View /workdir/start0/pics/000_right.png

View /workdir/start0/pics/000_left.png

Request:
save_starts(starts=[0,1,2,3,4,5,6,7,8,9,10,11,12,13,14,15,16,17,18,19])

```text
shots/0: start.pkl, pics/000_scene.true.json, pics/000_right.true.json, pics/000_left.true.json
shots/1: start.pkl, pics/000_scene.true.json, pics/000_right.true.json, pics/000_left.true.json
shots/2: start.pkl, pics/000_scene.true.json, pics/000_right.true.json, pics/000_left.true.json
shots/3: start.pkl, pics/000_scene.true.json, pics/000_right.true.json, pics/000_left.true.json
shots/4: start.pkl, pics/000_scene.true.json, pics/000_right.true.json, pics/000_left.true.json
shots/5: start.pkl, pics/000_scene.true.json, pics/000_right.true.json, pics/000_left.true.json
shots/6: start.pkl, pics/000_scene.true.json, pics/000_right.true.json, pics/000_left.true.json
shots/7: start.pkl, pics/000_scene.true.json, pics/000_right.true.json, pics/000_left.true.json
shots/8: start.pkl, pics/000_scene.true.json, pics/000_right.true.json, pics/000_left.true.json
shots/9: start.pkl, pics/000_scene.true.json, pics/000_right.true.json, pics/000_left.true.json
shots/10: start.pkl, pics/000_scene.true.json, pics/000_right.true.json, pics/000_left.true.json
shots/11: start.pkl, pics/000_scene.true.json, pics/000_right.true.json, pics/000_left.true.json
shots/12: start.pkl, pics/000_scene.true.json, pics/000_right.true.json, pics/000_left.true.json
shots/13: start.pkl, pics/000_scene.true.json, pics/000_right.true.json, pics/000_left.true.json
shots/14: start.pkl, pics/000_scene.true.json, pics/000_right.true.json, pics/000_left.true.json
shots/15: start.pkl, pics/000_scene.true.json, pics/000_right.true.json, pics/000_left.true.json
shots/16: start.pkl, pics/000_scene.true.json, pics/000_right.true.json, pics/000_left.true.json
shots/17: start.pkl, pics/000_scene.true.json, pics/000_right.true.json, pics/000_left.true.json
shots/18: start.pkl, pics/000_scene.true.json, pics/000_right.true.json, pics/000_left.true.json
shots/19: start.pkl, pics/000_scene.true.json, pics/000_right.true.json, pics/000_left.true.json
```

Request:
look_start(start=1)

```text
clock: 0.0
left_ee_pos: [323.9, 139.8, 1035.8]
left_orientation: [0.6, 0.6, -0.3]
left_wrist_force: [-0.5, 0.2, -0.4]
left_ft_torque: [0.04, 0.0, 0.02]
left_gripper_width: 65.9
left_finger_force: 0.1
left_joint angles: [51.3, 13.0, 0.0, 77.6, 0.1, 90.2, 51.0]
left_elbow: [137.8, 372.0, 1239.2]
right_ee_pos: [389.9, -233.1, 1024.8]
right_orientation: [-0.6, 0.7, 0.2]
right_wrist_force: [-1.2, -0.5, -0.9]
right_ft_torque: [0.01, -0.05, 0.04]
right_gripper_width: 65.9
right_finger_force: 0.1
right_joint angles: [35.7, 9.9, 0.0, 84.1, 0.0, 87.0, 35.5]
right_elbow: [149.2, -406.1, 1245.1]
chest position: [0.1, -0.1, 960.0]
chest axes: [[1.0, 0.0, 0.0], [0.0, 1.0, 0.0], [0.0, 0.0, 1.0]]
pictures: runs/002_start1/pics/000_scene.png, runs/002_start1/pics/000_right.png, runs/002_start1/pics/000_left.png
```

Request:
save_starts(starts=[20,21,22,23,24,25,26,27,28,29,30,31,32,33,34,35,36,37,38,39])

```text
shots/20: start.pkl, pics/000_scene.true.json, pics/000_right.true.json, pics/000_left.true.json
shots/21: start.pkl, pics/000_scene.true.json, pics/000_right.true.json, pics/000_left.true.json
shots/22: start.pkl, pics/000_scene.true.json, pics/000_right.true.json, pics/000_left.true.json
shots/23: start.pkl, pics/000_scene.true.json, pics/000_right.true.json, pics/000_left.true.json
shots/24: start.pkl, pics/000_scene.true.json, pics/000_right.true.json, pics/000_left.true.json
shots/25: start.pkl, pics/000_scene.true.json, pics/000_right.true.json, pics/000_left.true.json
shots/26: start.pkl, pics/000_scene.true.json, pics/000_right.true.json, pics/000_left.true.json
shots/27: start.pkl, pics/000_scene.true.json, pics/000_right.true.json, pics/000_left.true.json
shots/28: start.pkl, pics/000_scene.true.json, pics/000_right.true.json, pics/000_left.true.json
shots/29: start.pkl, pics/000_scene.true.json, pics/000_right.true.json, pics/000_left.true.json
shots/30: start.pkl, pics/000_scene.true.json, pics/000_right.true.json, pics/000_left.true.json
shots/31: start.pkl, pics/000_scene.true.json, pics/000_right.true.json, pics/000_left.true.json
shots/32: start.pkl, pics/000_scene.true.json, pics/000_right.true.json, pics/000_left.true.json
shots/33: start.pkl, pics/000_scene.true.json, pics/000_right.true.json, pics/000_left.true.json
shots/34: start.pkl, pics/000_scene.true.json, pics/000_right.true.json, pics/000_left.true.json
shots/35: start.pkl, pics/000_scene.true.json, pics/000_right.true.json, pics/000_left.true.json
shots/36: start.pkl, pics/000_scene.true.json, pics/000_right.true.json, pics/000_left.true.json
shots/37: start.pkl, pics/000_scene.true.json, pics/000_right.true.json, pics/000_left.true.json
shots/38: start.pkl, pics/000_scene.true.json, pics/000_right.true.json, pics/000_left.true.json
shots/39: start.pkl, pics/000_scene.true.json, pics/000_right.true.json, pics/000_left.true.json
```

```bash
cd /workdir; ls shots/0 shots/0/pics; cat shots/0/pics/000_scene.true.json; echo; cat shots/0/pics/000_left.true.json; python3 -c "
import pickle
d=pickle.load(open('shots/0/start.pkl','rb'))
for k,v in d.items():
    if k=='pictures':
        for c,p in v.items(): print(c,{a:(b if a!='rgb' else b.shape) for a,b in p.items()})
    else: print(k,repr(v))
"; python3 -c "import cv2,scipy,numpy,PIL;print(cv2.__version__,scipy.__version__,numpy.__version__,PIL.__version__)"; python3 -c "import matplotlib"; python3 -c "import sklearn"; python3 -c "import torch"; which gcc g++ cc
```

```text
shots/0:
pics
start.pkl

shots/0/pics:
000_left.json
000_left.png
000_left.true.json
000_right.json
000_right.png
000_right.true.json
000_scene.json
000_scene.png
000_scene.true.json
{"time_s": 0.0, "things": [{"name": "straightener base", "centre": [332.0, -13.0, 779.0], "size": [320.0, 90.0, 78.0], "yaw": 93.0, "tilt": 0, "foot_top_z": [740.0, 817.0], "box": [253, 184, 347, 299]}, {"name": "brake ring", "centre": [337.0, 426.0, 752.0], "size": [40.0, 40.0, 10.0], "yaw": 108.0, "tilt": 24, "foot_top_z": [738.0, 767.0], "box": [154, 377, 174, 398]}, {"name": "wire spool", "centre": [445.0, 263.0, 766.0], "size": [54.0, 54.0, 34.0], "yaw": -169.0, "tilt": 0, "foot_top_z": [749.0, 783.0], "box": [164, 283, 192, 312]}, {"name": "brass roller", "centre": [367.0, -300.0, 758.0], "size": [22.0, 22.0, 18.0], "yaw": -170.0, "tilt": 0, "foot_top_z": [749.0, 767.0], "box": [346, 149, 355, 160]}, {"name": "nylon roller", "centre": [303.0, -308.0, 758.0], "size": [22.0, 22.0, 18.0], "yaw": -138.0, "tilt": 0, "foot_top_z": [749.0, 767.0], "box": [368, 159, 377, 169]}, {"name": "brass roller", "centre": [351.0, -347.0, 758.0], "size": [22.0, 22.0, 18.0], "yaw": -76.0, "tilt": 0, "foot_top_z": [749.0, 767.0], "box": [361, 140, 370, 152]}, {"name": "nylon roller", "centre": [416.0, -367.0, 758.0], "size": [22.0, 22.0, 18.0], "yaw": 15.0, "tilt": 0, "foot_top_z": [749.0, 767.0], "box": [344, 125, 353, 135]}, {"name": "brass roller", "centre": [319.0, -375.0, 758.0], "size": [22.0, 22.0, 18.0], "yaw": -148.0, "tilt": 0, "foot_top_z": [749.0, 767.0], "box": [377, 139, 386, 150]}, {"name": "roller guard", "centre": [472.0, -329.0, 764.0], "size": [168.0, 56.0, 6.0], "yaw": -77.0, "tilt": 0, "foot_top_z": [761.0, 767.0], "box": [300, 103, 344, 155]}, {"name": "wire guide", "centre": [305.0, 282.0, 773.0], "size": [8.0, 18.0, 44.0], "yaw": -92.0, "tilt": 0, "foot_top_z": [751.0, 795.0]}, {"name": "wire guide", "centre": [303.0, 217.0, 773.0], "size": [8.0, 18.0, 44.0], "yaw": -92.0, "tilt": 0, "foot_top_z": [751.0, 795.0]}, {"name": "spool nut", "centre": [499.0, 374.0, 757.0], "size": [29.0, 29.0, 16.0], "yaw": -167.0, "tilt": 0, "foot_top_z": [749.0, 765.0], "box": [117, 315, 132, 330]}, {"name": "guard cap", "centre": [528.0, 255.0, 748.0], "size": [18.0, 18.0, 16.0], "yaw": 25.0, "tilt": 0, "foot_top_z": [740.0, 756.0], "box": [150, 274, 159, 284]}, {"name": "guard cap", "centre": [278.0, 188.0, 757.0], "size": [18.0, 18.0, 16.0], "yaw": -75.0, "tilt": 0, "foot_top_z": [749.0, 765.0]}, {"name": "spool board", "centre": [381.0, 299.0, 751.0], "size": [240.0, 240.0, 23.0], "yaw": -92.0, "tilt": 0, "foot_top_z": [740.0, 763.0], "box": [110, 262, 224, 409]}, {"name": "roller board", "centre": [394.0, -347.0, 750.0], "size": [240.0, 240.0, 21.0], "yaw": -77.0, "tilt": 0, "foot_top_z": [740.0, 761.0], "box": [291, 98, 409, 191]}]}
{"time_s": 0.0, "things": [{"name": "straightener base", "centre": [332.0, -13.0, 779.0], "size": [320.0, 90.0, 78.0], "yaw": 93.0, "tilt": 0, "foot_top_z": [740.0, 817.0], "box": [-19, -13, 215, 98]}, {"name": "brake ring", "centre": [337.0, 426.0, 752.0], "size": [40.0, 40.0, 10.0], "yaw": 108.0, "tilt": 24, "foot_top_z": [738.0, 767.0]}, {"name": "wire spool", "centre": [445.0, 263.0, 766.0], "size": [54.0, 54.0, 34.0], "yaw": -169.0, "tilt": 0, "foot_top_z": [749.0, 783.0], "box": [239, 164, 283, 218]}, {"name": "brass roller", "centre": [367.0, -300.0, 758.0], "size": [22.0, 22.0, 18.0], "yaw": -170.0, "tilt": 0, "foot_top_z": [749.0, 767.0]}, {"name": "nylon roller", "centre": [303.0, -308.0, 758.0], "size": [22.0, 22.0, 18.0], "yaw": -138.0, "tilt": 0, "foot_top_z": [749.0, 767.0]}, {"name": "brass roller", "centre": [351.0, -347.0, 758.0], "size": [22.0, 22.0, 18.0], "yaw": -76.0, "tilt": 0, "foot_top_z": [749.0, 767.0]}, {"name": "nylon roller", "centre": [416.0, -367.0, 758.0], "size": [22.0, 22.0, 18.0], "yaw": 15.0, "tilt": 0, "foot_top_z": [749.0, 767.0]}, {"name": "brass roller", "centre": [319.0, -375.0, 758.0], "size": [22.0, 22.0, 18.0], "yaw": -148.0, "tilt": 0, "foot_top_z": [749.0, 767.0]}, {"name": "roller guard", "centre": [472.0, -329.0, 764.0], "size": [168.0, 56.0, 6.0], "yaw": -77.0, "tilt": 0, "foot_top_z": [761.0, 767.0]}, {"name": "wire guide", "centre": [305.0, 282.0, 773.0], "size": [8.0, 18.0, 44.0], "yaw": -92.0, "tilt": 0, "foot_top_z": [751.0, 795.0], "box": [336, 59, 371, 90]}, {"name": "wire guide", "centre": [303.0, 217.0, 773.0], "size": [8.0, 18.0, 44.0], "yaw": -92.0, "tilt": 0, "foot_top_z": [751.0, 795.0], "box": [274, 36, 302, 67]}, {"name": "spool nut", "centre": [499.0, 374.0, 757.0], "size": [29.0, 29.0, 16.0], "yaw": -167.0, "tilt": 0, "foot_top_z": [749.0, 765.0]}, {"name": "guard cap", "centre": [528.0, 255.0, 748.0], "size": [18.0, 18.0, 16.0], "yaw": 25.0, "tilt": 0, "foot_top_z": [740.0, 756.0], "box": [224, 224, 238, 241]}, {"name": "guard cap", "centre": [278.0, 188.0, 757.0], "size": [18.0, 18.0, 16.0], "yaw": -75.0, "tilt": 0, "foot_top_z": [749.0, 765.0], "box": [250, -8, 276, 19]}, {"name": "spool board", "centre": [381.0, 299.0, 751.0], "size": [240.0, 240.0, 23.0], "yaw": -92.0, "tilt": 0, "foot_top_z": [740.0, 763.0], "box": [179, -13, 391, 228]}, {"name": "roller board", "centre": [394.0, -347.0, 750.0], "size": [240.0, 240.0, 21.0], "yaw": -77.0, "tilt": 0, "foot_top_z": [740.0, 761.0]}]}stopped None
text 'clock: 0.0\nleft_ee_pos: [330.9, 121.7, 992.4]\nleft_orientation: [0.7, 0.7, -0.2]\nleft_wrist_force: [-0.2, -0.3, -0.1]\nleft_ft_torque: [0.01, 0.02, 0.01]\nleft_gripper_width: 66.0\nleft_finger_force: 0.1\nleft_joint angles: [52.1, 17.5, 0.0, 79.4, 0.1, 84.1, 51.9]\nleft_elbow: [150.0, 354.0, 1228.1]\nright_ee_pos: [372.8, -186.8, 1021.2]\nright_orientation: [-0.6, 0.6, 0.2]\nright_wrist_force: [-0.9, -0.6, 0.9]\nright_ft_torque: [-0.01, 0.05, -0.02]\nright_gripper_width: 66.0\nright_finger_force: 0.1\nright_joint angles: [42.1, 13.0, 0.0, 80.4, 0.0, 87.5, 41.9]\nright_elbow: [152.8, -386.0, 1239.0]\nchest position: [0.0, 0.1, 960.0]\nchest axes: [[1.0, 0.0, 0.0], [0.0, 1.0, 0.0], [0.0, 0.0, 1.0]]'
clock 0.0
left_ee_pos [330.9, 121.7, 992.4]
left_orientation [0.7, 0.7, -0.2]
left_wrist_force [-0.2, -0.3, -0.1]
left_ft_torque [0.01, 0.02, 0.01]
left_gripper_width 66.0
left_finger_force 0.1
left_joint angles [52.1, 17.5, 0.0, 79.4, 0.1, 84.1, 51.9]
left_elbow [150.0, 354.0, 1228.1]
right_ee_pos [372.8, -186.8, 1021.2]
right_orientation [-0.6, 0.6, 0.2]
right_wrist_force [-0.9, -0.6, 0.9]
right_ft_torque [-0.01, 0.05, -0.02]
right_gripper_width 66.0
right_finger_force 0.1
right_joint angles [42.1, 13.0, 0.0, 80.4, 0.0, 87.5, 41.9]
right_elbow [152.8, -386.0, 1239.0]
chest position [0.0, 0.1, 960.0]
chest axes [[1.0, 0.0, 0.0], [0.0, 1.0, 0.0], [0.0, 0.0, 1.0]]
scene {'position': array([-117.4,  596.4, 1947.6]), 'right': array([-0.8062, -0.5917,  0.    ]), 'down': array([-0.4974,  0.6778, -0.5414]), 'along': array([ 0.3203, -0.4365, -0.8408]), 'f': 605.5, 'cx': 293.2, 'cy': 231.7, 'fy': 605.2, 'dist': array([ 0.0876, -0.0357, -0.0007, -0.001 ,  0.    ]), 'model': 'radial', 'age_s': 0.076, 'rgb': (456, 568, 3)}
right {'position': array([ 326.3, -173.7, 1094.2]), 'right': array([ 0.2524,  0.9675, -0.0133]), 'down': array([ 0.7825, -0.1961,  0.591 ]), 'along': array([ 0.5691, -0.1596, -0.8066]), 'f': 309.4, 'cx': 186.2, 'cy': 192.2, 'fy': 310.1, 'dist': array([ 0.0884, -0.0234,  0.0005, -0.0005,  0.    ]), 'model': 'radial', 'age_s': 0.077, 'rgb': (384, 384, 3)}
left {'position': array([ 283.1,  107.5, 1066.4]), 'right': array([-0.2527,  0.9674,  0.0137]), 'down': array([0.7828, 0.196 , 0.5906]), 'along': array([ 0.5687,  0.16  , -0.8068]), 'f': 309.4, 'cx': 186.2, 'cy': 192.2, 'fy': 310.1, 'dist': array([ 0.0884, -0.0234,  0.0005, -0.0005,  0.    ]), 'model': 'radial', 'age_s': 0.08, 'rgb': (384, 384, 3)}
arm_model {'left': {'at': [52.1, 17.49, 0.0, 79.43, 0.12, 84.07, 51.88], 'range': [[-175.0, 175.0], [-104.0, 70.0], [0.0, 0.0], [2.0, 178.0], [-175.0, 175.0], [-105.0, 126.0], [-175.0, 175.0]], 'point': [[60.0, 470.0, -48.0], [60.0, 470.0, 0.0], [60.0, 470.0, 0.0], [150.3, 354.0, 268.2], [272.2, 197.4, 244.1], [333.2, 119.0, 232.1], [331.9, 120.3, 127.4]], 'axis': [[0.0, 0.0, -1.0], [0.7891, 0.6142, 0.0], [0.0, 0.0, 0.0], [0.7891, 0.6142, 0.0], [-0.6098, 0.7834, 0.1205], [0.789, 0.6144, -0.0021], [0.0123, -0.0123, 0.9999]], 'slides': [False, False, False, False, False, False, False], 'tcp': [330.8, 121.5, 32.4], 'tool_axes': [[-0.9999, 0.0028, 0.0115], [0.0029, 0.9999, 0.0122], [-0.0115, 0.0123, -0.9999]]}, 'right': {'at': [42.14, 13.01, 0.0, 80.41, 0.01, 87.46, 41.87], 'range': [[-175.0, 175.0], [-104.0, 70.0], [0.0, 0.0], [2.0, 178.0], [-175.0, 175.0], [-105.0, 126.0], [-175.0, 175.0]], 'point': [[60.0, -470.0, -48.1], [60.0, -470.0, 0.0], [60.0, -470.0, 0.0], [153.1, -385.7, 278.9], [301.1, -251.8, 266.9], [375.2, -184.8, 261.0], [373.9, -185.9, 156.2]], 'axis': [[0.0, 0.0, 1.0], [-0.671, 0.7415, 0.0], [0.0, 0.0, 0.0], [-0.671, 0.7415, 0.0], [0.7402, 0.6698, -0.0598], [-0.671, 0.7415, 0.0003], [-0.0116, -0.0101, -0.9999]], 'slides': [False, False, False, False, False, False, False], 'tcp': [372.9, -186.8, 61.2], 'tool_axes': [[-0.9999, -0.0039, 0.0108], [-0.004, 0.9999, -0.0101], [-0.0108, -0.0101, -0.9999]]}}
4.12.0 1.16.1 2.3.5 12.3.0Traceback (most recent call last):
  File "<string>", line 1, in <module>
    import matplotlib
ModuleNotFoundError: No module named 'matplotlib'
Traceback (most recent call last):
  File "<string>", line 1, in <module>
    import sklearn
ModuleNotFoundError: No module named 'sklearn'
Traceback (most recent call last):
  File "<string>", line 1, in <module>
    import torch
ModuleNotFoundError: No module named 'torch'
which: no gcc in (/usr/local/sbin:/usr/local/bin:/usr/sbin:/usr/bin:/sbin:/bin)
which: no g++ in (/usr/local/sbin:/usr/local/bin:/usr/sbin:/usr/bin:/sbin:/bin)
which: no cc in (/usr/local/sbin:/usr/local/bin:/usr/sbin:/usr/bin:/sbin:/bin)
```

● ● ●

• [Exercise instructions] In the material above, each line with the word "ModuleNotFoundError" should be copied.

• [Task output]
ModuleNotFoundError: No module named 'matplotlib'
ModuleNotFoundError: No module named 'sklearn'
ModuleNotFoundError: No module named 'torch'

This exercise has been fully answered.